Neues Leben im alten Bahnhof
Die Station Varresbeck hat einen neuen Besitzer – und wird nun wieder auf Vordermann gebracht.
Wuppertal. Den Anfang machte ein Blatt Papier, geschützt in einer Klarsichtfolie, mehrfach kopiert und an die Türen und Fenster des alten Varresbecker Bahnhofs gehängt: In wenigen Zeilen bat Dieter Kastel darum, ab sofort nicht mehr das Gebäude an der Nordbahntrasse zu beschädigen und vor allem nicht mehr die Fenster einzuwerfen. Im März hat der 42 Jahre alte Wuppertaler das lange vergessene Denkmal von der Bahn gekauft, um es nun wieder Schritt für Schritt in Schuss zu bringen.
Einen alten Kindheitstraum habe er sich damit erfüllt, verrät Kastel im Gespräch mit der WZ - gut gelaunt und voller Tatendrang. "Hier haben wir jetzt jede Menge Platz", fügt er hinzu - und meint damit seine Frau, seinen Sohn, das gut 1600 Quadratmeter große Grundstück und sein ausgeprägtes Faible für Oldtimer-Motorräder: Dieter Kastel ist erklärter Tornax-Fan, gelernter Gas- und Wasserinstallateur, Konstrukteur im Maschinenbau, Bastler - und natürlich auch im Besitz eines alten Fahrrads (Baujahr 1935).

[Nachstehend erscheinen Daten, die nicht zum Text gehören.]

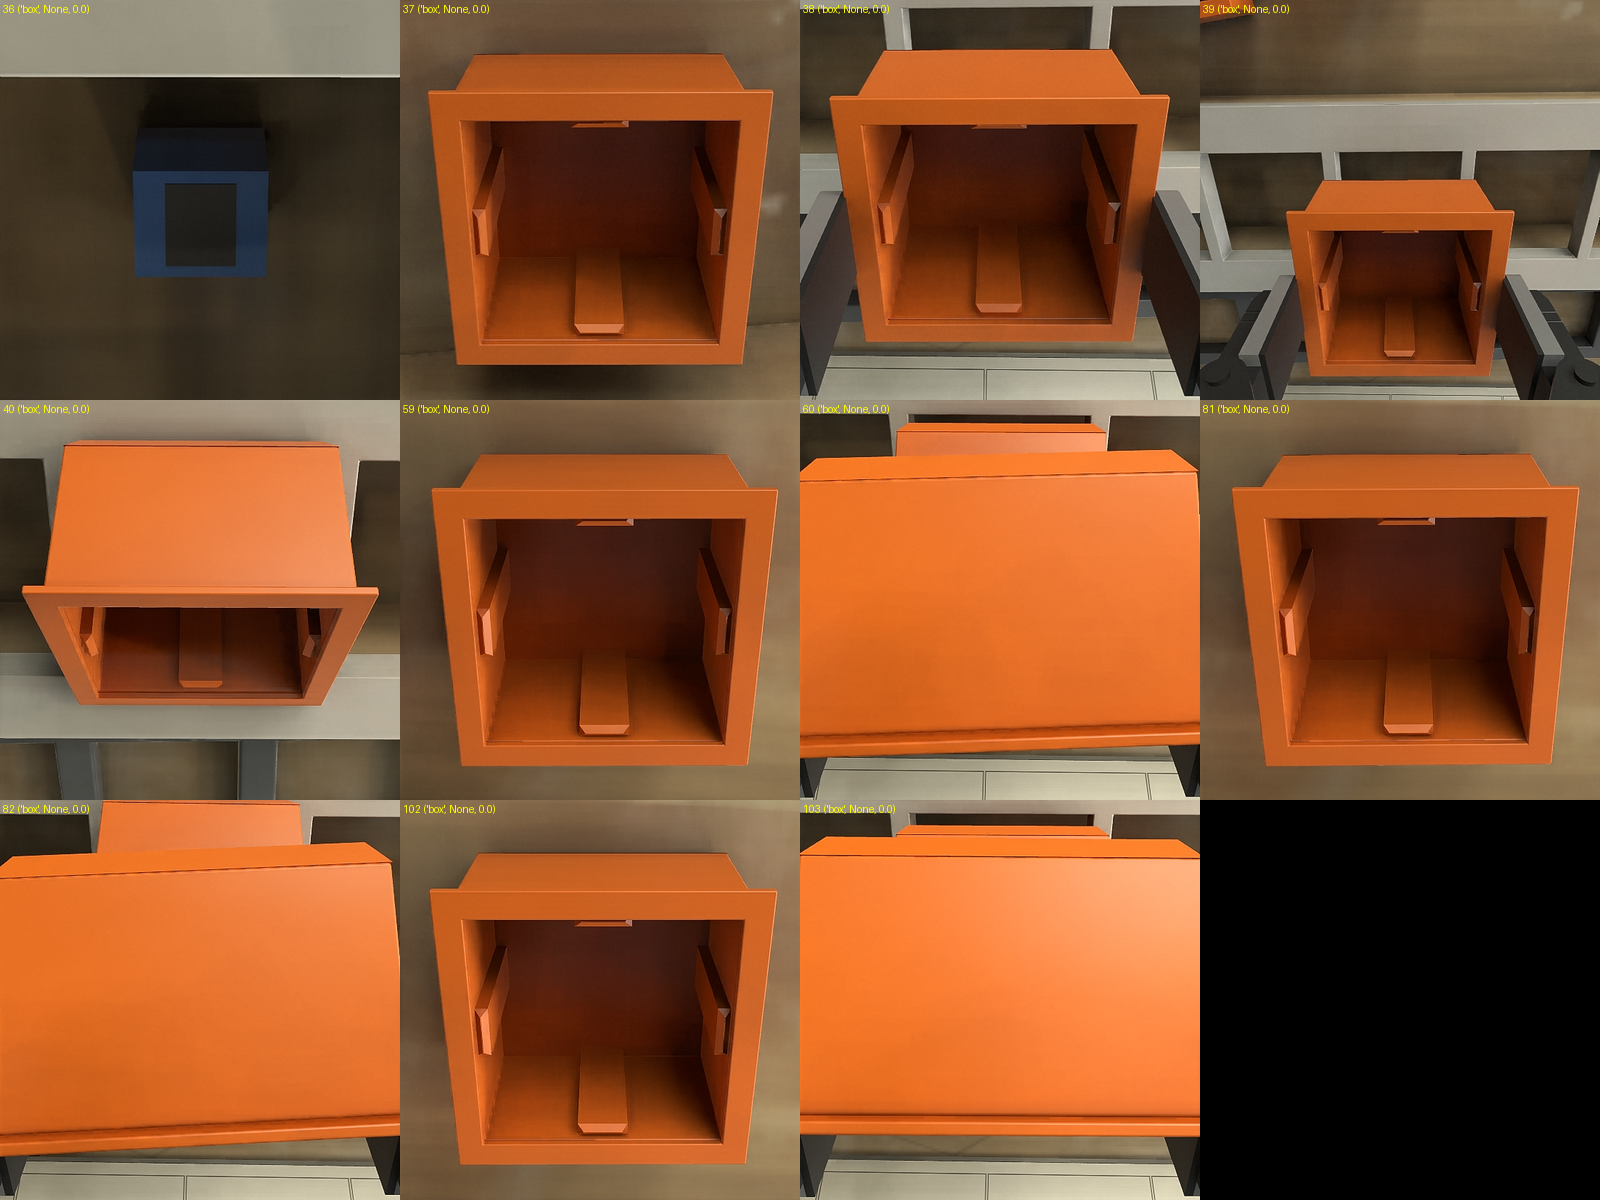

Mit dem will er in Zukunft die Nordbahntrasse vor seiner Haustür bereisen und über den Bahnhof Varresbeck hinaus für einen echten Hingucker sorgen. Bis dahin ist - bei aller Nähe - der Weg aber noch weit: "Wir erhalten den Bahnhof so, wie er jetzt ist", erklärt Kastel, "und das in enger Abstimmung mit der Denkmalbehörde." Schon zuvor hat der 42-jährige mit Vorliebe alte Wohnhäuser auf Vordermann gebracht.
Das 1879 in Betrieb genommene Schmuckstück an der Nordbahntrasse will er nach der Renovierung komplett privat nutzen - auch nach negativen Erfahrungen mit Mietnomaden. Gerüst-, Dach-, Fenster- und Dämmarbeiten stehen ebenso auf der Liste wie die Gestaltung des Eingangsbereichs nach historischem Vorbild.
"Wir brauchen dazu aber unbedingt noch alte Fotos vom Bahnhof aus der Zeit vor 1965", fügt Kastel nach umfangreichen Archiv-Recherchen hinzu. "Vielleicht gibt es ja noch ältere Wuppertaler, die im Besitz solcher Bilder sind. Das wäre uns jetzt eine große Hilfe." Schon in acht Wochen will Kastel den Bahnhof an der Benrather Straße so weit fertig haben, dass er mit seiner Familie einziehen kann. Jetzt gehe es aber erst einmal darum, ganz in Ruhe mit den Handwerkern am Gebäude arbeiten zu können. "Zeit für Gespräche und spontane Besucher bleibt da leider nicht." Schon jetzt sei die Resonanz groß.
Ein Vierteljahr hat der Wuppertaler mit der Bahn verhandelt, ist nach eigenem Bekunden hartnäckig geblieben - und behält den Kaufpreis für sich. "Die Sparkasse hat mich da sehr unterstützt" Nach seinem Appell auf Papier haben ihm einige Wuppertaler Hilfe bei der Renovierung des Bahnhofs angeboten, "und auch das freut mich sehr, ist aber jetzt ausreichend."
Die Sprache verschlug es Kastel allerdings, als sich bei ihm auch noch ein Jugendlicher meldete, der angesichts der eingeworfenen Fenster offenbar ein schlechtes Gewissen hatte - und ebenfalls mithelfen wollte. So etwas erlebt man, dessen ist sich Dieter Kastel ganz sicher, nur an der Nordbahntrasse.